El vermú, el ganchillo, los vinilos y también las pastillas de jabón. Todo vuelve. 

Javier Guerrero | Woman.es

El vermú, el ganchillo, los vinilos, las cintas de casete, las bomber, los pantalones de cintura alta… Todo vuelve. Incluso las hombreras oversize amenazan con recuperar esta temporada un trono que perdieron allá por los 80. No deja de resultar curioso que, en plena era tecnológica de casas domóticas y ciudades robotizadas, recuperemos del pasado aquello que nos hacía felices por aquel entonces. Sí, la nostalgia es un valor al alza y, como no podía ser de otra manera, también ha llegado al mundo de la belleza. De ahí que las clásicas pastillas de jabón, esas que nuestras abuelas gustaban de guardar en los cajones para perfumar la ropa de cama, se hayan convertido en auténticos objetos de culto que no pueden faltar en los estantes del cuarto de baño de las beauty addicts.

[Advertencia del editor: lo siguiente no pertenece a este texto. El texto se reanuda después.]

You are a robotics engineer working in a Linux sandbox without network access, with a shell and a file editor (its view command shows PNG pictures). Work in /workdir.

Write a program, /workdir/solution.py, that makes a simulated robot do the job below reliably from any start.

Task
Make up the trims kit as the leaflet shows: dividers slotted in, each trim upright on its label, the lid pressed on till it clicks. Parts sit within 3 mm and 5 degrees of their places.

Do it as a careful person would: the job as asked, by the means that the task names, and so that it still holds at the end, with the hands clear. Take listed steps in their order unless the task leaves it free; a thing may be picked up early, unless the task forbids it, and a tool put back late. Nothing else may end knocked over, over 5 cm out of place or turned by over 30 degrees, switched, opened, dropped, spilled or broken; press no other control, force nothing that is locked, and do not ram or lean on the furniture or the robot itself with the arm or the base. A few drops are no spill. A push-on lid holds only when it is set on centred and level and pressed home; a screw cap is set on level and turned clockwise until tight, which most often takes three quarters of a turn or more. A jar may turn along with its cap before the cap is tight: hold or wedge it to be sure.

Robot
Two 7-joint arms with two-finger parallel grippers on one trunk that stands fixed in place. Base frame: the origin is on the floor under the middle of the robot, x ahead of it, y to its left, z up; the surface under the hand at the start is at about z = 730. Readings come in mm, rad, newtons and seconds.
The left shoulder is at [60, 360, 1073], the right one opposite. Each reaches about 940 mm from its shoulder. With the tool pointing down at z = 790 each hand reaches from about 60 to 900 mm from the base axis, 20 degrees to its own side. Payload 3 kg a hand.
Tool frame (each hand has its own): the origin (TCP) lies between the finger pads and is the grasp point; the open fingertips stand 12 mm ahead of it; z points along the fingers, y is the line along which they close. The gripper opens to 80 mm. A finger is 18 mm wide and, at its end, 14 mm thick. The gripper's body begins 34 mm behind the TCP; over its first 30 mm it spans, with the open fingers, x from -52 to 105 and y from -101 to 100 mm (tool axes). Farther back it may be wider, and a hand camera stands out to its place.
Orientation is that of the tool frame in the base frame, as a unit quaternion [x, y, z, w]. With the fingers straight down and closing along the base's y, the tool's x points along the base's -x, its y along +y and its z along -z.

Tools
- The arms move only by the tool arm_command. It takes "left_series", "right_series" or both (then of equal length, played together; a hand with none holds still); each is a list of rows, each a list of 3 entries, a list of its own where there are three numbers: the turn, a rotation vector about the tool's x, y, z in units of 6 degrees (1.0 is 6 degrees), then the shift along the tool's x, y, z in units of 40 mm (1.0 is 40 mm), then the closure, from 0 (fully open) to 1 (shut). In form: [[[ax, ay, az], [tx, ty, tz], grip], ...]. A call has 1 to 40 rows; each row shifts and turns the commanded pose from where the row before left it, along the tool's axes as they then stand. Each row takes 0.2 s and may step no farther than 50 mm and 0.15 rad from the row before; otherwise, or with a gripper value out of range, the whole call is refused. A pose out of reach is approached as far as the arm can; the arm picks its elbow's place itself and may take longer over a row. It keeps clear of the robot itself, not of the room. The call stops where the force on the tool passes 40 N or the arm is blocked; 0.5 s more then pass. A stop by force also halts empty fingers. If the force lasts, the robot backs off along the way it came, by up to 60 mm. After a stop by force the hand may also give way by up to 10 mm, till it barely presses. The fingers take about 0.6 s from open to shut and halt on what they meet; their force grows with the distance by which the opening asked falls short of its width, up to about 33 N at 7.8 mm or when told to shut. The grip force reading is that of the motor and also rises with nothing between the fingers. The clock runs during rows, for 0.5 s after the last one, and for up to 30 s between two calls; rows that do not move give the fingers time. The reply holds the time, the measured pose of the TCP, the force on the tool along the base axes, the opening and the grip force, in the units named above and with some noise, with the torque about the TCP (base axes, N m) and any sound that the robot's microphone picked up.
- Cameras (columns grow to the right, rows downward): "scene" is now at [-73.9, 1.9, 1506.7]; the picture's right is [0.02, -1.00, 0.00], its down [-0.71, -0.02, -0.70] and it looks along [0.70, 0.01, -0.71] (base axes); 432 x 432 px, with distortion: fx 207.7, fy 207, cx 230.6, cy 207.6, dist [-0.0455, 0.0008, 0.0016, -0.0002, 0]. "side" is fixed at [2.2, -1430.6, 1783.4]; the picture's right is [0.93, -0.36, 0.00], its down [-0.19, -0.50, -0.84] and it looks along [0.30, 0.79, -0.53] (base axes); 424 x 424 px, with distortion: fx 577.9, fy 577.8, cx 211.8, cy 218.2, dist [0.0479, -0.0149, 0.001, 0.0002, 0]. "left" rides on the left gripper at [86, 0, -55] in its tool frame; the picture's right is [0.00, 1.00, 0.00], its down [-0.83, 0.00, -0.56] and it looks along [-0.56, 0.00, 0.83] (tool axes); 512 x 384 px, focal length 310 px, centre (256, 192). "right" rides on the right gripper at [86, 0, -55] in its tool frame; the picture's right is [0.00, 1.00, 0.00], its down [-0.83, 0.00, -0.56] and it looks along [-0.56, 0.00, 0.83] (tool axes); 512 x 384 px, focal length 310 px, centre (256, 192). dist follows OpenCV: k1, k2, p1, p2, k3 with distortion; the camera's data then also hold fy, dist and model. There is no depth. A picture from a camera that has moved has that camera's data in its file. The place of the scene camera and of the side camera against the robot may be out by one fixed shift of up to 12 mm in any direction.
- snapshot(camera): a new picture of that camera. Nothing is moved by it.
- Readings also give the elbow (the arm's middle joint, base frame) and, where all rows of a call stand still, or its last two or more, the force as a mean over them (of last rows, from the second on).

Mientras que por los laboratorios cosméticos pululan moléculas híbridas de última generación, las marcas tradicionales continúan elaborando sus jabones en pequeños lotes y utilizando las técnicas artesanales y las mismas fórmulas que hace un siglo. Y ahí es precisamente donde reside su encanto: en hacer las cosas como se hacían antes. Además, algunas conservan los maravillosos envases de antaño, como el diseño art déco de la lisboeta Benamôr (fundada en 1925), para disfrute y deleite de las amantes de la estética vintage. De hecho, muchas de las pastillas nunca salen de su envoltorio, permaneciendo mint in box, y se transforman en originales elementos decorativos.

Para la cara, el cuerpo o las manos y exfoliantes, hidratantes o nutritivas, la gran variedad de fórmulas e ingredientes activos permite que exista casi un jabón concreto para cada persona y necesidad. Incluso las hay para veganos. Pero destacan, sobre todo, por sus aromas, que dejan sobre la piel una estela perfumada capaz de transportarte sin escalas a otras épocas en las que todo se hacía de otra manera: despacito y con mucho mimo. Bendita nostalgia.